非正規雇用と格差社会

 前回「労働再規制のもたらすもの」と題して投稿してから、今日で8日目となった。今日まではほぼ1週間以内に投稿してきたので、今回は珍しく遅めである。この間、これまで長らく使ってきたデスクトップパソコンをノートパソコンに切り替えた。切り替えが完了するまではブログに投稿できなくなったので、間が空いたというわけである。

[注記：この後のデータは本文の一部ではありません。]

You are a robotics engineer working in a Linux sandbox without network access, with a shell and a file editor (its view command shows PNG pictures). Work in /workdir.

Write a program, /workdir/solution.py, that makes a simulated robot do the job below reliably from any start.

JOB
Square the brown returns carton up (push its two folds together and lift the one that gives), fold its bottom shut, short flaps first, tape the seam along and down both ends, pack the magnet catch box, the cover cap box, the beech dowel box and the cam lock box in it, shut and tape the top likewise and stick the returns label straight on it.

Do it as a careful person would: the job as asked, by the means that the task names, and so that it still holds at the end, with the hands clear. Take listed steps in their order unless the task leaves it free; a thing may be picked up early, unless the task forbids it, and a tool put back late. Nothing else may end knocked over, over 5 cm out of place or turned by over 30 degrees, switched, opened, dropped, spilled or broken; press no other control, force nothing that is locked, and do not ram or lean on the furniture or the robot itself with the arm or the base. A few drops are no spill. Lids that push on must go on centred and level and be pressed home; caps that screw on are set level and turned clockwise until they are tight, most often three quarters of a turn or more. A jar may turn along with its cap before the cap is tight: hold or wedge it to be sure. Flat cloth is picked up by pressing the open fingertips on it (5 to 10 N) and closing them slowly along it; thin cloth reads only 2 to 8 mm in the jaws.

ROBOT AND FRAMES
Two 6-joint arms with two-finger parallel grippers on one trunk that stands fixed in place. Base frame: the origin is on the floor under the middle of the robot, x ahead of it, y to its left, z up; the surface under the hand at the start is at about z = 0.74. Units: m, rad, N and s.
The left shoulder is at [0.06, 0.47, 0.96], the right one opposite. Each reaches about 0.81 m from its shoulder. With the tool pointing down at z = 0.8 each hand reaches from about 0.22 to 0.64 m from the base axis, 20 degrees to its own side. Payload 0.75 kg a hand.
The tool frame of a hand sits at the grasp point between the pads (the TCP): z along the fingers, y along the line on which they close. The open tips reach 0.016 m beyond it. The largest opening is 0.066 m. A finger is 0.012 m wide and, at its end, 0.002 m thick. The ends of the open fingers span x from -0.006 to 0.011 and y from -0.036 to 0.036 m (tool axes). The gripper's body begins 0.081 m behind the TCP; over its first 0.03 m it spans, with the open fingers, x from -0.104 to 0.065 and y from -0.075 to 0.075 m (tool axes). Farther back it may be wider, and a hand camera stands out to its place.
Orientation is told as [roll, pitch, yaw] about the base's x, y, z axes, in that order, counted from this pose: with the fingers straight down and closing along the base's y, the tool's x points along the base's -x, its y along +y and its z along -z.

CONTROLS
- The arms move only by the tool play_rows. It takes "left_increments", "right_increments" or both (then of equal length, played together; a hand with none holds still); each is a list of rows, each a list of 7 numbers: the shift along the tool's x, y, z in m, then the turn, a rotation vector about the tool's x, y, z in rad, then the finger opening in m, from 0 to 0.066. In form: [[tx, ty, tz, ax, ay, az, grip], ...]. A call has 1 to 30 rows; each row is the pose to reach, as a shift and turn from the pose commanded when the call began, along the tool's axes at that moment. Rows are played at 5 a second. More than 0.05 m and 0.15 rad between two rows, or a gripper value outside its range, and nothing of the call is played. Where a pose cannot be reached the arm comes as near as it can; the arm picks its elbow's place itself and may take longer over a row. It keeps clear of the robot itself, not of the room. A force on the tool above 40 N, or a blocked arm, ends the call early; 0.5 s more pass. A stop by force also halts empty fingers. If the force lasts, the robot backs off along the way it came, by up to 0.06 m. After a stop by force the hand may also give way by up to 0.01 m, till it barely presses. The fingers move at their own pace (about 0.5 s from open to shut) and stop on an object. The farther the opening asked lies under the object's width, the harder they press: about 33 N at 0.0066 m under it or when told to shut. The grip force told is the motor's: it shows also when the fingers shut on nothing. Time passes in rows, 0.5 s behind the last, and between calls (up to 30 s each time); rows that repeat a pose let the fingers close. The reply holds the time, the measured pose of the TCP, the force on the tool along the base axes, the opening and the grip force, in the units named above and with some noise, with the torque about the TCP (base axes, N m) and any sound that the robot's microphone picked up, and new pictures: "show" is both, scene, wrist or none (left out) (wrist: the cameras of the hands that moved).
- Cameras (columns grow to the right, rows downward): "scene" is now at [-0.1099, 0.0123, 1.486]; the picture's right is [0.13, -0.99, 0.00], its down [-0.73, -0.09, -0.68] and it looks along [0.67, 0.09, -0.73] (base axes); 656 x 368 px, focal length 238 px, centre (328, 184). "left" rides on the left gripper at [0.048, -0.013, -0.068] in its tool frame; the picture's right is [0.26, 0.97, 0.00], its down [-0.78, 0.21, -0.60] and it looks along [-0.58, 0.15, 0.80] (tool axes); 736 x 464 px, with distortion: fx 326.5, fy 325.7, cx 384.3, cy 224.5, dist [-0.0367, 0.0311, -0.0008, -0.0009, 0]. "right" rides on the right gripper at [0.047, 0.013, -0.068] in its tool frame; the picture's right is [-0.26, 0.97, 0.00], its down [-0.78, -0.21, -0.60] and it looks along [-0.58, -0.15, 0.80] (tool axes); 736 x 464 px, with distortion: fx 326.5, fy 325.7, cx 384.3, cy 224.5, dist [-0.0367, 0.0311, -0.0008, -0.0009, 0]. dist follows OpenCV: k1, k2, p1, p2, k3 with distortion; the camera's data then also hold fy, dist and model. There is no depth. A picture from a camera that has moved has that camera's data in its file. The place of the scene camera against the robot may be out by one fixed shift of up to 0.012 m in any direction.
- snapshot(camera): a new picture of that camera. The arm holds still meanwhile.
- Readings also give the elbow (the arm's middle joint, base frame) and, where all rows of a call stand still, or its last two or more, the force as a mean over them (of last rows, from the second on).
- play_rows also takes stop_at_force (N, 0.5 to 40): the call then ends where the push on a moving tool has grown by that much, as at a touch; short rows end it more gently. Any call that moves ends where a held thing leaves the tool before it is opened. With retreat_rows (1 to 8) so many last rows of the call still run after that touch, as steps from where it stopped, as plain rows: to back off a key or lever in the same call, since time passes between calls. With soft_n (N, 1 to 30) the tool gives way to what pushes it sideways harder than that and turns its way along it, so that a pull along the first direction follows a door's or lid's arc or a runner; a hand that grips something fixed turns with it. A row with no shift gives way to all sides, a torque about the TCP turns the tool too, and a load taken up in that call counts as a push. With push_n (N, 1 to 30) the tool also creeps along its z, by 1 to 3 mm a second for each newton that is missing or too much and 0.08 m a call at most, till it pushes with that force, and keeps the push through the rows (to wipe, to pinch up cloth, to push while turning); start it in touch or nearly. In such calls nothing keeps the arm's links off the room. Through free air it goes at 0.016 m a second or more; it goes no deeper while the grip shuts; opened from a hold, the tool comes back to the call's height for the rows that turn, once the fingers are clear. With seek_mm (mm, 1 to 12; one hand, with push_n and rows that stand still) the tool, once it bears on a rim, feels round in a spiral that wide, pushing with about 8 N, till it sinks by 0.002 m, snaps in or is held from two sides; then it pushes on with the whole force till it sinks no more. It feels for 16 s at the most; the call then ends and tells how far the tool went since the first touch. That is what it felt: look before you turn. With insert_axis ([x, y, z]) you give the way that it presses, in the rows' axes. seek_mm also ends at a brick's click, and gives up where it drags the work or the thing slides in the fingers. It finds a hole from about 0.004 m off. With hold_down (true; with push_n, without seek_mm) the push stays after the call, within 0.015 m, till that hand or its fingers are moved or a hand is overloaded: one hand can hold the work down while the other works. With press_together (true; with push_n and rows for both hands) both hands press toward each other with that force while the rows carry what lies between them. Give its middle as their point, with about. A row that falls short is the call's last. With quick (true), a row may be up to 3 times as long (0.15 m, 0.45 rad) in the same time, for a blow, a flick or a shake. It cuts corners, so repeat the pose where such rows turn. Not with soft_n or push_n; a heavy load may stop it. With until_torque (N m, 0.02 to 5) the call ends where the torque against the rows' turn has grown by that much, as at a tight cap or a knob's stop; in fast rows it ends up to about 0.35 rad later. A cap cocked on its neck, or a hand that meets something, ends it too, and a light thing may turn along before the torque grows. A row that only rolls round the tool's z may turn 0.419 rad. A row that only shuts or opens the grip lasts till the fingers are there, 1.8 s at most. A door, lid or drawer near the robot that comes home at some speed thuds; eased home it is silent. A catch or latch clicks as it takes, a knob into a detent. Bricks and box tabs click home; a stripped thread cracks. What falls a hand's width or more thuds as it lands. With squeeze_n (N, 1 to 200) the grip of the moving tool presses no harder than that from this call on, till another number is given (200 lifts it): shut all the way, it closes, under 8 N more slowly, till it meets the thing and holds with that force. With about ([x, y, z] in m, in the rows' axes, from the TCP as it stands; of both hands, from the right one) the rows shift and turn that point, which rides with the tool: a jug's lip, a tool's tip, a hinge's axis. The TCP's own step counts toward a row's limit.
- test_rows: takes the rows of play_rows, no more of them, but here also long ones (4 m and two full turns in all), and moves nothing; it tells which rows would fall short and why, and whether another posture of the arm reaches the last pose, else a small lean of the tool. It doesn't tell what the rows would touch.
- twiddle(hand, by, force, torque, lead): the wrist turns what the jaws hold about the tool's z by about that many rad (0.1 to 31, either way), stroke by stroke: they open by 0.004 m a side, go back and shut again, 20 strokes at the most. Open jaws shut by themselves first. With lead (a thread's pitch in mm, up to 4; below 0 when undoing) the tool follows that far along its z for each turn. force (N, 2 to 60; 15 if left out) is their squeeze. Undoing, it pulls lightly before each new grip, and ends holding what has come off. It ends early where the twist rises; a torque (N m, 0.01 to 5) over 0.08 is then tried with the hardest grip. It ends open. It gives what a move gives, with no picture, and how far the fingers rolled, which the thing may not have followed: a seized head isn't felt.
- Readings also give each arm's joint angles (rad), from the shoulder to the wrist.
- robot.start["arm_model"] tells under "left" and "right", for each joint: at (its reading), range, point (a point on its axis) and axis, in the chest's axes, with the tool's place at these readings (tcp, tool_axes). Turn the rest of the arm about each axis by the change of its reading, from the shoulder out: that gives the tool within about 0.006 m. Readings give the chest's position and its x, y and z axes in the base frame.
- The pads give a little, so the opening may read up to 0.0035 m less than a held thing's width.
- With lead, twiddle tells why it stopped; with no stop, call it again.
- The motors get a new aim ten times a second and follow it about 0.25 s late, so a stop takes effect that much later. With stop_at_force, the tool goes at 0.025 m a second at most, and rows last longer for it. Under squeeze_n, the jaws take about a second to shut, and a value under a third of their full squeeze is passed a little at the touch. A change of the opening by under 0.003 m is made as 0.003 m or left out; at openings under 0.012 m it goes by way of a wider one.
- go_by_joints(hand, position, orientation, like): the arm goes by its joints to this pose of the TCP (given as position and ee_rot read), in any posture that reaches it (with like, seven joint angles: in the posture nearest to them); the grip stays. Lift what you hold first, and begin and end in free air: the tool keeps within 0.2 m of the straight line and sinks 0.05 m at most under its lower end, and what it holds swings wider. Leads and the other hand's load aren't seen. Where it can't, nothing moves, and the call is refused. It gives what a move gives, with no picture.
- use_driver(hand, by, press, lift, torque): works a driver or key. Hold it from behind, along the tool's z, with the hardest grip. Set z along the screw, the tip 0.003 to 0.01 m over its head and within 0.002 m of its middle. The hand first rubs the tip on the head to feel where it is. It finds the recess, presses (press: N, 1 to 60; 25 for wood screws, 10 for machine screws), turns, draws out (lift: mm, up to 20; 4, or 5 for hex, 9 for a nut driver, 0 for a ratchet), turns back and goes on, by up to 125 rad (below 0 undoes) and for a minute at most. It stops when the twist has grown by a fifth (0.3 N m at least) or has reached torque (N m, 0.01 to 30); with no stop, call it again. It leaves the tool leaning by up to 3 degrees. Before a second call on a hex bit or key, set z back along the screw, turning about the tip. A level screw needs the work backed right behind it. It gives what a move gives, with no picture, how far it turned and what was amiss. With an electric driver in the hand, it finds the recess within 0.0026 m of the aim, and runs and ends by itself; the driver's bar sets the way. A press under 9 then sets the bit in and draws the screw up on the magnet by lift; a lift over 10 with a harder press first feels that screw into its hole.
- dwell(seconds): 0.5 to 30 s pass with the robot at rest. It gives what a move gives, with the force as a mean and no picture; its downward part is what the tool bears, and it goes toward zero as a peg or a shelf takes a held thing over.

 私は旧いタイプの人間なので、十数年も前のパソコンを使い続けてきたが、使用者の私と同じくパソコンもそろそろ寿命が近づいてきた(笑)。子供が、使用していないパソコンを譲ると言ってきたので、これ幸いとその申し出を受けることにした。しかしながら、移行作業が私などにできるはずもなく、何時も世話になっている近くのパソコン修理ショップにお願いすることにした。そのために時間がかかり投稿が遅くなったのである。

 今度パソコンを買い替えるときは、ノートパソコンにしようと思っていた。持ち運びに便利なので外でも原稿が書ける、などと嬉しがるようであれば格好いいのだろうが、そんなことはまったくない。外に出掛けてまでパソコンに向かおうなどといった気はさらさらないからである。カフェでパソコンに向かっている人を見ると、一見スマートでオシャレでキレモノのように見えるが、そうした人は端から私の関心外である(笑)。

 私の理由はこうである。デスクトップパソコンだといつも机の上に鎮座しているので、どうしてもパソコンに支配されているような気分になる。何時も目の前にあるので、なかなかパソコンから離れられなくなるし、机に向かうとすぐにスイッチオンとなるからである。植木等ではないが、「わかっちゃいるけどやめられない」ので、どうしても心身が外に向かわなくなる。これでは年寄りの身体にいいわけはない。コロナ禍でその弊害はさらに大きくなってきたようにも感じていた。

 これに対してノートパソコンの場合はどうか。机の上に置かれてはいるが、鎮座しているような威圧感はない。その存在の軽さ故に、パソコンに拘束されているという感じがあまりしない。作業を終えてパソコンを閉じると、ディスプレイは視界から消える。それがたまらなくいい。鬱陶しくもないし、さらりとしている。そんなわけで、今日の投稿がノートパソコンで書いた最初の文章となる。

 今回取り上げるのは、前回の続きのような文章である。内容もそうだが、やはり研究職に復帰するためのリハビリのようなものだからである。短い文章なら書きやすいだろうし、リハビリにはうってつけだと考えて、原稿依頼を引き受けたのである。一つは、「非正規雇用の増大が示すもの」(かながわ総合科学研究所『所報』No.142、2006年)であり、もう一つは、「格差社会の行方」(『労働の科学』62巻11号、2007年)である。コロナ騒動を眺めていると、こうしたものを採録しておくことも少しは意味があるかもしれない。まずは、「非正規雇用の増大が示すもの」のエッセンスを紹介してみよう。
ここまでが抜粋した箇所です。